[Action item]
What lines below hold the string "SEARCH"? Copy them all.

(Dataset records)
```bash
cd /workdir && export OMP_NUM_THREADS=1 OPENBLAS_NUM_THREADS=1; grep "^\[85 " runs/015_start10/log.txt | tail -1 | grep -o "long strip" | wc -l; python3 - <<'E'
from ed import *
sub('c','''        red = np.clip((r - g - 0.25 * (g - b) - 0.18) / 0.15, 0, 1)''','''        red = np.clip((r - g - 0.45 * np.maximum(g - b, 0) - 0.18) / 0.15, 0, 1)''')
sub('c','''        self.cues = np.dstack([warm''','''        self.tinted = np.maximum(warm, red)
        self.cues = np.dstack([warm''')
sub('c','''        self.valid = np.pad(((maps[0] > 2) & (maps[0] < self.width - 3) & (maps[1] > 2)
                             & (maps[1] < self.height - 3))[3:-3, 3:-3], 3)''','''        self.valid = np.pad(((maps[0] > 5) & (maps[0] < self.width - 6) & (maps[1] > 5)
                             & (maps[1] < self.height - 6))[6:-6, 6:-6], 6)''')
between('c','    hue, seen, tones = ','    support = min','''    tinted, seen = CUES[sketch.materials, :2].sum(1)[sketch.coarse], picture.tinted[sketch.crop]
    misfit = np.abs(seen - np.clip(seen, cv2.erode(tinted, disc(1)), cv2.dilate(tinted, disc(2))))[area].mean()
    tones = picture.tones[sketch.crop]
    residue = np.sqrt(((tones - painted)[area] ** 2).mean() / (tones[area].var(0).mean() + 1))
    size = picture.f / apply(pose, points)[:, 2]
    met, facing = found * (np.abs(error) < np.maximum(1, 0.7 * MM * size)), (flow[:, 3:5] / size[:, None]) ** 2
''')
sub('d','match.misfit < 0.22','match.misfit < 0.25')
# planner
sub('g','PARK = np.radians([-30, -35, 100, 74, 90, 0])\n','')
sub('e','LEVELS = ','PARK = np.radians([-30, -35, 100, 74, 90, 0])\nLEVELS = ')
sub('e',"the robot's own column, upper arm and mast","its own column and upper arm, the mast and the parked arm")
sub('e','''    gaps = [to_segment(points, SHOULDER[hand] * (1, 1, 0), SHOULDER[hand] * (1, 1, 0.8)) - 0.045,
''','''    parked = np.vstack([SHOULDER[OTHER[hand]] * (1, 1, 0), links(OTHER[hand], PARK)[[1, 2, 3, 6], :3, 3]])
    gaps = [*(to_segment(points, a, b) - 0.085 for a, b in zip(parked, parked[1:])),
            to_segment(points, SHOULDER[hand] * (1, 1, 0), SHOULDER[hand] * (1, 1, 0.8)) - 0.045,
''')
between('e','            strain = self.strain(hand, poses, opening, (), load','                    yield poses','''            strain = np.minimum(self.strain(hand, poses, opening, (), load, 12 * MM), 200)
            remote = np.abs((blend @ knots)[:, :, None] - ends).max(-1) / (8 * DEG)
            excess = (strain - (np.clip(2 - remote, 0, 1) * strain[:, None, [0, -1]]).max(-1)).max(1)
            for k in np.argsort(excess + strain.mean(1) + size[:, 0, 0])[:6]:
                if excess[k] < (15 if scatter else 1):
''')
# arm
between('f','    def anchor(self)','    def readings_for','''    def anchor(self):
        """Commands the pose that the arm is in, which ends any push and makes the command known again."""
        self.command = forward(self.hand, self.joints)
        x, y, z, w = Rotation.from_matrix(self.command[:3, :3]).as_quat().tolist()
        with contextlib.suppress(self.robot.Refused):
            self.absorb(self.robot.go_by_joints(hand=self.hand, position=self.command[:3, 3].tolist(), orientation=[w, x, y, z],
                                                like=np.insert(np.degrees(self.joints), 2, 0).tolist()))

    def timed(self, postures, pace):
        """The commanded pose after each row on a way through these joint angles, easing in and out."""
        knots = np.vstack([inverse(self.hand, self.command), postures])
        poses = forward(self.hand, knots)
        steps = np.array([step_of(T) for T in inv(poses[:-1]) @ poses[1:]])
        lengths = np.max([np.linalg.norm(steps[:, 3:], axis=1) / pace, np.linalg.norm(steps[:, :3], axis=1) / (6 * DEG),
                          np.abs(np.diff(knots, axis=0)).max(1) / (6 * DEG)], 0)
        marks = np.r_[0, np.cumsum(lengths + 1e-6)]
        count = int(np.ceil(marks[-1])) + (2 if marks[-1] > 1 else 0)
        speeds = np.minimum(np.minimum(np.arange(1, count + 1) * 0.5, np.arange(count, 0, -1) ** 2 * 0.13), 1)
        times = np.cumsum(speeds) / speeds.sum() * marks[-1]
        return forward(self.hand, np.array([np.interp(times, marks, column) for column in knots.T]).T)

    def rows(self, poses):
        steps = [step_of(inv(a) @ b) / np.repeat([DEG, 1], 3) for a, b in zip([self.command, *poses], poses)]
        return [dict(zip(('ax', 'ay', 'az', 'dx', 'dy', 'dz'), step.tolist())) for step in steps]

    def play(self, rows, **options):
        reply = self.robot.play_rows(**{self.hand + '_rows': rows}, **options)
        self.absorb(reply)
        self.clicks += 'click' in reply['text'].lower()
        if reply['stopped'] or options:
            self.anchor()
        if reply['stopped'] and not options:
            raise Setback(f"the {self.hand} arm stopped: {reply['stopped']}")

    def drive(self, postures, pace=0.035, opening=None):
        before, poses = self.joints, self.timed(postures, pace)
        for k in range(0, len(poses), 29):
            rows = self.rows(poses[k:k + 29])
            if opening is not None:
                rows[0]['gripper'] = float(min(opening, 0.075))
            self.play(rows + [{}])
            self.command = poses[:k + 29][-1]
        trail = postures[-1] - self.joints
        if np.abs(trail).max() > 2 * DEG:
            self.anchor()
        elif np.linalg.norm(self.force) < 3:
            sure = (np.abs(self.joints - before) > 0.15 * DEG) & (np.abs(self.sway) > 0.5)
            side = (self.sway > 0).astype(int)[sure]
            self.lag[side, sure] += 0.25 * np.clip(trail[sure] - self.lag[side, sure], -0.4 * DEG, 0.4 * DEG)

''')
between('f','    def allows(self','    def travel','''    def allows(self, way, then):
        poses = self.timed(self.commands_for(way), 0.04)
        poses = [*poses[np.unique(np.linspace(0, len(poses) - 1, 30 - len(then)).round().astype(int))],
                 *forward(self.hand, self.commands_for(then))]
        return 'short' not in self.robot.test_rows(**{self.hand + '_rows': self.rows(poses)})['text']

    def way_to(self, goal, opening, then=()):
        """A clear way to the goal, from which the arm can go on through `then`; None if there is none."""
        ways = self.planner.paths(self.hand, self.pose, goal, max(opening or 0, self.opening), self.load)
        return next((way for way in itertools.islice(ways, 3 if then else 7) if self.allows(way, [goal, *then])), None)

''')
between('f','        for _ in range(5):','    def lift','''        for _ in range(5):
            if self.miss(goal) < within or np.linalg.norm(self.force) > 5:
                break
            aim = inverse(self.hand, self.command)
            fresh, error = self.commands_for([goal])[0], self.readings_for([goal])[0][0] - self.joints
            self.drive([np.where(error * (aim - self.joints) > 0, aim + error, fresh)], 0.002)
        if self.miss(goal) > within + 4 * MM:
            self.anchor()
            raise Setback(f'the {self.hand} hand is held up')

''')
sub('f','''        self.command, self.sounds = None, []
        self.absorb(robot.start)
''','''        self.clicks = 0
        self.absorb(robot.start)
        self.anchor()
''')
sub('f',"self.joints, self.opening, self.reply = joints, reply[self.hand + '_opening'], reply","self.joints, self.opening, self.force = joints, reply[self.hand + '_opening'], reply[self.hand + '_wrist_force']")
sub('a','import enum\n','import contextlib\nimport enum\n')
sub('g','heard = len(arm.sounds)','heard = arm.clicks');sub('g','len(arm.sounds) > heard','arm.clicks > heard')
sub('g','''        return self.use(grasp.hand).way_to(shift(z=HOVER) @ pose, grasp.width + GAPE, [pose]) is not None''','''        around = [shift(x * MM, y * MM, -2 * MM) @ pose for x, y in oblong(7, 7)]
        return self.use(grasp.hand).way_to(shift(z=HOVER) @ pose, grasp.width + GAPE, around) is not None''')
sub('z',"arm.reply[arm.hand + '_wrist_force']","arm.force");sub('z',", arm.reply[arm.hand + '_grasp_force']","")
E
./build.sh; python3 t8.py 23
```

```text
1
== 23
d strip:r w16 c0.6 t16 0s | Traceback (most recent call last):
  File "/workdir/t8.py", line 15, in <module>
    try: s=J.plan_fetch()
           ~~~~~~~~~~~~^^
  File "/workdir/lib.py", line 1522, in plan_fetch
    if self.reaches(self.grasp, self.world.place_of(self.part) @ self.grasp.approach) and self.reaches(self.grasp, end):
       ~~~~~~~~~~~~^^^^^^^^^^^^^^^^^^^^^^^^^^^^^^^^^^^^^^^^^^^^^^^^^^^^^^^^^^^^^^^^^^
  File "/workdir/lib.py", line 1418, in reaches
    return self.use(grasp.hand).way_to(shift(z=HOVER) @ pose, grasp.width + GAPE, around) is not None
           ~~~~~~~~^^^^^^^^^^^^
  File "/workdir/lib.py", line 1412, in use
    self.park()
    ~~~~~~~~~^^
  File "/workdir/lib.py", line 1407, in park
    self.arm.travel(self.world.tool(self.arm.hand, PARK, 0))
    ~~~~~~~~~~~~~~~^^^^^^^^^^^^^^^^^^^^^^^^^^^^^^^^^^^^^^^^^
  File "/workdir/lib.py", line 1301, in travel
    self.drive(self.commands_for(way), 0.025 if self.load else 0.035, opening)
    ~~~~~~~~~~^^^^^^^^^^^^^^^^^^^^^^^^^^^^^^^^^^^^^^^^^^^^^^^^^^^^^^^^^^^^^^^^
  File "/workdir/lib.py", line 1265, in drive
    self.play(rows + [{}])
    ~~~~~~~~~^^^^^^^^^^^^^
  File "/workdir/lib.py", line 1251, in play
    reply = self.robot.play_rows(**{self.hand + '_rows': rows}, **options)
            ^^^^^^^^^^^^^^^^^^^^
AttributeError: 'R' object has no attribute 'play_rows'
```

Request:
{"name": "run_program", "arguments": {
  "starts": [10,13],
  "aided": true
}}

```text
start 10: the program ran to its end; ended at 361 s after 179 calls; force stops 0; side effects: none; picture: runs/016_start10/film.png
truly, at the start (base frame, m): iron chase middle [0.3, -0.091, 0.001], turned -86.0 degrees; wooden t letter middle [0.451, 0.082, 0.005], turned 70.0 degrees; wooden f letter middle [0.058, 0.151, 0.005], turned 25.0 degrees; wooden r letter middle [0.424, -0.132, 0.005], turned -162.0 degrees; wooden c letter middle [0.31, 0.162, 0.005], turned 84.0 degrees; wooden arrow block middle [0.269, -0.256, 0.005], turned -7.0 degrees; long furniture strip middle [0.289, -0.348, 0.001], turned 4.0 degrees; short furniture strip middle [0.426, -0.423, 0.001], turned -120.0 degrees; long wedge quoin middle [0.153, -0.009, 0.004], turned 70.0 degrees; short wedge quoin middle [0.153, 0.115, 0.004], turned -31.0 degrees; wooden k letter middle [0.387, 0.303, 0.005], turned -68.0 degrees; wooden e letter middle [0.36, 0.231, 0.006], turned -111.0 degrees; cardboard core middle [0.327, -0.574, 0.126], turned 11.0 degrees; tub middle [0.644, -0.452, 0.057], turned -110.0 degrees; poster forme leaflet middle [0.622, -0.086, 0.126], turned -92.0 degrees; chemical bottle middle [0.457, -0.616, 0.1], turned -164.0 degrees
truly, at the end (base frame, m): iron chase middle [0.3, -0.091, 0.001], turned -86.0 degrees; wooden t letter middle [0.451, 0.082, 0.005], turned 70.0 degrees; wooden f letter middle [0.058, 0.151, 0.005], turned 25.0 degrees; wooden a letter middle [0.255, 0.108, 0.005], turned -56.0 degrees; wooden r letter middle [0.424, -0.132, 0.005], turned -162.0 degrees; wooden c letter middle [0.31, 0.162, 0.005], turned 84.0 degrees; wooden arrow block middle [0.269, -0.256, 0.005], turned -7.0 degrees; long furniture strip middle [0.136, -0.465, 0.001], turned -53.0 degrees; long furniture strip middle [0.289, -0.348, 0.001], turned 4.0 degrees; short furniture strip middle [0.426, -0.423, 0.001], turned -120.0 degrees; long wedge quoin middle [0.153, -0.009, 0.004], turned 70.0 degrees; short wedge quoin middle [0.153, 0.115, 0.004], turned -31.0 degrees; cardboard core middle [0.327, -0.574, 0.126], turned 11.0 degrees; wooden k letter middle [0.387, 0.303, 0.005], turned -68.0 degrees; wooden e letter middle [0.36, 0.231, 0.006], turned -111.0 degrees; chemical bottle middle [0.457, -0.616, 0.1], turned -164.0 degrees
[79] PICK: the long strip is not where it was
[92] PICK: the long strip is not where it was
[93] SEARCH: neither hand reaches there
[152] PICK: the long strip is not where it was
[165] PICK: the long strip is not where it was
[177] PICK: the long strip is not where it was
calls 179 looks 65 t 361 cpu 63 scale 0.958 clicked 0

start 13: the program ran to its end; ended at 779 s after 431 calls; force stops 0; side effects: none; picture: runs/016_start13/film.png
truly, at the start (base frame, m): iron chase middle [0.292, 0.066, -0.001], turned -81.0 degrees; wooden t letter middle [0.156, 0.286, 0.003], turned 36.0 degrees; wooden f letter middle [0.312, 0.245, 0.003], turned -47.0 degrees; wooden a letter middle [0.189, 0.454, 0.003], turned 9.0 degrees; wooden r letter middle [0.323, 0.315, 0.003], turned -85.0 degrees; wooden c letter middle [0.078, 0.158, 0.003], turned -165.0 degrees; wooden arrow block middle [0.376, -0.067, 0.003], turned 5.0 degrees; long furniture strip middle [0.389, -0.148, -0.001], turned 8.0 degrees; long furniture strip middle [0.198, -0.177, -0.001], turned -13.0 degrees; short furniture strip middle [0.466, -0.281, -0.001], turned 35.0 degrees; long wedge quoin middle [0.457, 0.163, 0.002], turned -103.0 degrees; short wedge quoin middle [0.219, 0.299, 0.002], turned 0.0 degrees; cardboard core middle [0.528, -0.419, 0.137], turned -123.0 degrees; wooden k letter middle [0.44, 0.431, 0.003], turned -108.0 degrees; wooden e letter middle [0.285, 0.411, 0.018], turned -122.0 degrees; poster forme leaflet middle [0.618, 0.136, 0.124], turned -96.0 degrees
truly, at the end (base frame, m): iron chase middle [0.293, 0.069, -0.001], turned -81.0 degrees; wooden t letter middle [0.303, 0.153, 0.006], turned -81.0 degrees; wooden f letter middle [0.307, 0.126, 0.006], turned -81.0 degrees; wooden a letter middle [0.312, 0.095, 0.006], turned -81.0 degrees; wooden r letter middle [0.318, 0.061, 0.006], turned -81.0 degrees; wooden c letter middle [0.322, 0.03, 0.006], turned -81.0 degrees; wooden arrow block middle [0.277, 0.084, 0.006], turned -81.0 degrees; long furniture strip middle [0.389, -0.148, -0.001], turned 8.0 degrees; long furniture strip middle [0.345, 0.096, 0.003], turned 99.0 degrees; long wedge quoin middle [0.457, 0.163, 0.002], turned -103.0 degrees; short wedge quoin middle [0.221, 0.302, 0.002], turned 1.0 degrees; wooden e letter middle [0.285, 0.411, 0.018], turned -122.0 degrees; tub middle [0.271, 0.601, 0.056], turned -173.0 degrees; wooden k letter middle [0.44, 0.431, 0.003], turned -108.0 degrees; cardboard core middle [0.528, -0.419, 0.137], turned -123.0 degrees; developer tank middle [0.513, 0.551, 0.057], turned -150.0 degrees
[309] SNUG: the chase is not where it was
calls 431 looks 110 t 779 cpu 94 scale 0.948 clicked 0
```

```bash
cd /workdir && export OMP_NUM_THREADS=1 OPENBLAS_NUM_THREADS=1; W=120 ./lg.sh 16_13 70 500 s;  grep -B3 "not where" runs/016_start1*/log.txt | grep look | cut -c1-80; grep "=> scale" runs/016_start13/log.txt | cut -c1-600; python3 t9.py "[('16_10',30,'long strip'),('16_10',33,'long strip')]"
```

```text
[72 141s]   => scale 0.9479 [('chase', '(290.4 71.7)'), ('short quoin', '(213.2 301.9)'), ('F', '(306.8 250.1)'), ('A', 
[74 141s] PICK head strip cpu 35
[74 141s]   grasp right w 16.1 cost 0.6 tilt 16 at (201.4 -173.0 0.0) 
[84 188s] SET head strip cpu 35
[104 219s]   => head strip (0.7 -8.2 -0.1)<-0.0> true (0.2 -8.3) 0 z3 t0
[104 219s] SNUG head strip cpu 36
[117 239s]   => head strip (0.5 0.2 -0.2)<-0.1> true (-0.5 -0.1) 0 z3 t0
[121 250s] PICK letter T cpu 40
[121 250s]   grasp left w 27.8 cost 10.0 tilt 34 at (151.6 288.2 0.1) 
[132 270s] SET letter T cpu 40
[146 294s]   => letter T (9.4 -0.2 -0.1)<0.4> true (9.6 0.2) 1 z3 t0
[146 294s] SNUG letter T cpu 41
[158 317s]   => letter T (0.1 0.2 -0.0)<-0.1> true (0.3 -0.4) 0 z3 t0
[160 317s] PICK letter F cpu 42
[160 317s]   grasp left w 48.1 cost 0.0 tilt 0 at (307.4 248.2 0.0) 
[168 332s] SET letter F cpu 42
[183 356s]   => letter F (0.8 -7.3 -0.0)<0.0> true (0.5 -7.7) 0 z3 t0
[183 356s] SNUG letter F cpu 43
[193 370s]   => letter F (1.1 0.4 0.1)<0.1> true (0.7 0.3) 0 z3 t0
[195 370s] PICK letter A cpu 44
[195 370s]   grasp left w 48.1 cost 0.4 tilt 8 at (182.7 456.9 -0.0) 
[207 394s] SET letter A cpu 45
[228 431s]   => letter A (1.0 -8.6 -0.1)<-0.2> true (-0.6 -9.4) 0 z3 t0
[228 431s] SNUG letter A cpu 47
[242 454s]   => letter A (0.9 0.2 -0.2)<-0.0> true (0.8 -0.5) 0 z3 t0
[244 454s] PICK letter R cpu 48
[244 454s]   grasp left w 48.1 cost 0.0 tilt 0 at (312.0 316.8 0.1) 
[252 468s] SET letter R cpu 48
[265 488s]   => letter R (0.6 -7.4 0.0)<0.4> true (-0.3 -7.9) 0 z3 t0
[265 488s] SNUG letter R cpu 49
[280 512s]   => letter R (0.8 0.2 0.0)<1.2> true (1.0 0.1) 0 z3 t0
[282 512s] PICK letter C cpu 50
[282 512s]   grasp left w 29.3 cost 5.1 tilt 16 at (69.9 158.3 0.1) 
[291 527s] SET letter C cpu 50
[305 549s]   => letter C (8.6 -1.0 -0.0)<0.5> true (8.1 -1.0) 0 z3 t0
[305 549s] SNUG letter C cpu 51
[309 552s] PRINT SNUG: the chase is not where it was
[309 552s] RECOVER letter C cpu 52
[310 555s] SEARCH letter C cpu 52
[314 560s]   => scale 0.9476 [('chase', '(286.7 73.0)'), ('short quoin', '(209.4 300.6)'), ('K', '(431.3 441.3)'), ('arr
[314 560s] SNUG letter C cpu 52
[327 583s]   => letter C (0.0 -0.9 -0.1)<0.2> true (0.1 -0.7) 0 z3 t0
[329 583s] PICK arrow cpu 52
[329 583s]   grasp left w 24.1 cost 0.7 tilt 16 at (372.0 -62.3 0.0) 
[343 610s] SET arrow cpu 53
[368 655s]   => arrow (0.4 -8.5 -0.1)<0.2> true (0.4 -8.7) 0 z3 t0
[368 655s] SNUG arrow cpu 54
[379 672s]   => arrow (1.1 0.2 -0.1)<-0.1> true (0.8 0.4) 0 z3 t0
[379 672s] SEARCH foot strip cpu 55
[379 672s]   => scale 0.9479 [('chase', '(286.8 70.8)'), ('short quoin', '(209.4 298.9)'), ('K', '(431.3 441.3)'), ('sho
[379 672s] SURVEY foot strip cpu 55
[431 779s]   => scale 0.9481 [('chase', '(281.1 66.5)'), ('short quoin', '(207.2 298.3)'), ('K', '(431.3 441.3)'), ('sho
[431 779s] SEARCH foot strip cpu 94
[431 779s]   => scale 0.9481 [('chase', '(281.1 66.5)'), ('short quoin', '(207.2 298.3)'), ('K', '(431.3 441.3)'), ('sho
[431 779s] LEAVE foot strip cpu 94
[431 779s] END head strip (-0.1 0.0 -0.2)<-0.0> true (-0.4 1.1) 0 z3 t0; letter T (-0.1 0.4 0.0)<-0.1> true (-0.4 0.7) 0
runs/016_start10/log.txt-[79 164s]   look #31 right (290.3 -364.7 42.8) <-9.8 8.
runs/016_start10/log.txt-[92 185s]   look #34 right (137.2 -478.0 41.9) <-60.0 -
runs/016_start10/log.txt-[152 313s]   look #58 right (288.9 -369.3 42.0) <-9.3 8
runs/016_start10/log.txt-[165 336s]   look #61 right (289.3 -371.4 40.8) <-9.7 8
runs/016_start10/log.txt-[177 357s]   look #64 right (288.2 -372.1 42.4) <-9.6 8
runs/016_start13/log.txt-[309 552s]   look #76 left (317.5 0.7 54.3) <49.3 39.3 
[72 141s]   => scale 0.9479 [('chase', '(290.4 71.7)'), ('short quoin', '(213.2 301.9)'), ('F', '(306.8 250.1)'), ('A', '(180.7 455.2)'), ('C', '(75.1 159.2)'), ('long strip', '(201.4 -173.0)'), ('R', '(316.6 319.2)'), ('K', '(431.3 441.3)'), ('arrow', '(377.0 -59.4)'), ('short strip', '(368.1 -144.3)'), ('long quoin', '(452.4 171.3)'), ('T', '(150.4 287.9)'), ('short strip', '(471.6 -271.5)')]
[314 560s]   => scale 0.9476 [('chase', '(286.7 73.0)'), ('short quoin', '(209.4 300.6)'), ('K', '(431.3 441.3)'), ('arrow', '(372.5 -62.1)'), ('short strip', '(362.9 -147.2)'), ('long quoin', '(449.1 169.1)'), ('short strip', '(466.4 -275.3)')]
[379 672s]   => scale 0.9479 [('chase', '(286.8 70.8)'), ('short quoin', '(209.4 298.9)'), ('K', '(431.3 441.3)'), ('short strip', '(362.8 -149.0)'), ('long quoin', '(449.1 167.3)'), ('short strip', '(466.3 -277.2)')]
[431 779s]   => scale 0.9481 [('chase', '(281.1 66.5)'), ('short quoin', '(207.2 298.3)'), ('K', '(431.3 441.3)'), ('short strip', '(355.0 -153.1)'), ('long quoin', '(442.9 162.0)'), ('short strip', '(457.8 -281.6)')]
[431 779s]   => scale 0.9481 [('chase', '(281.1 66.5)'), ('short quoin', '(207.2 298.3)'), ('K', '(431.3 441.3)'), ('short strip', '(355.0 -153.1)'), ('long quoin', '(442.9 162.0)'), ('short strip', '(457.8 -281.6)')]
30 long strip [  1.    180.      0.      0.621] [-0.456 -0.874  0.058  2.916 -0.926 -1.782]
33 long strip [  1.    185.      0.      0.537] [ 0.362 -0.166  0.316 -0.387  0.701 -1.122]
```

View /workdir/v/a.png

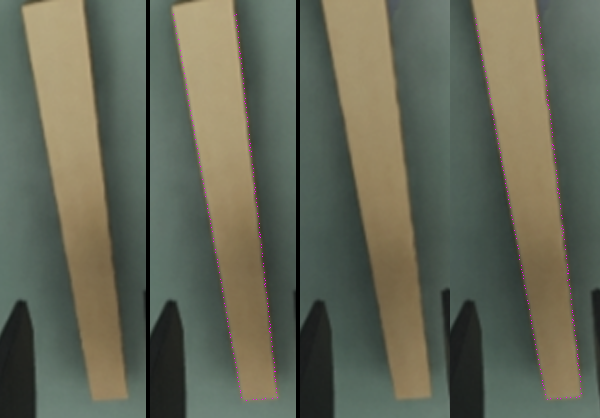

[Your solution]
[93] SEARCH: neither hand reaches there
[310 555s] SEARCH letter C cpu 52
[379 672s] SEARCH foot strip cpu 55
[431 779s] SEARCH foot strip cpu 94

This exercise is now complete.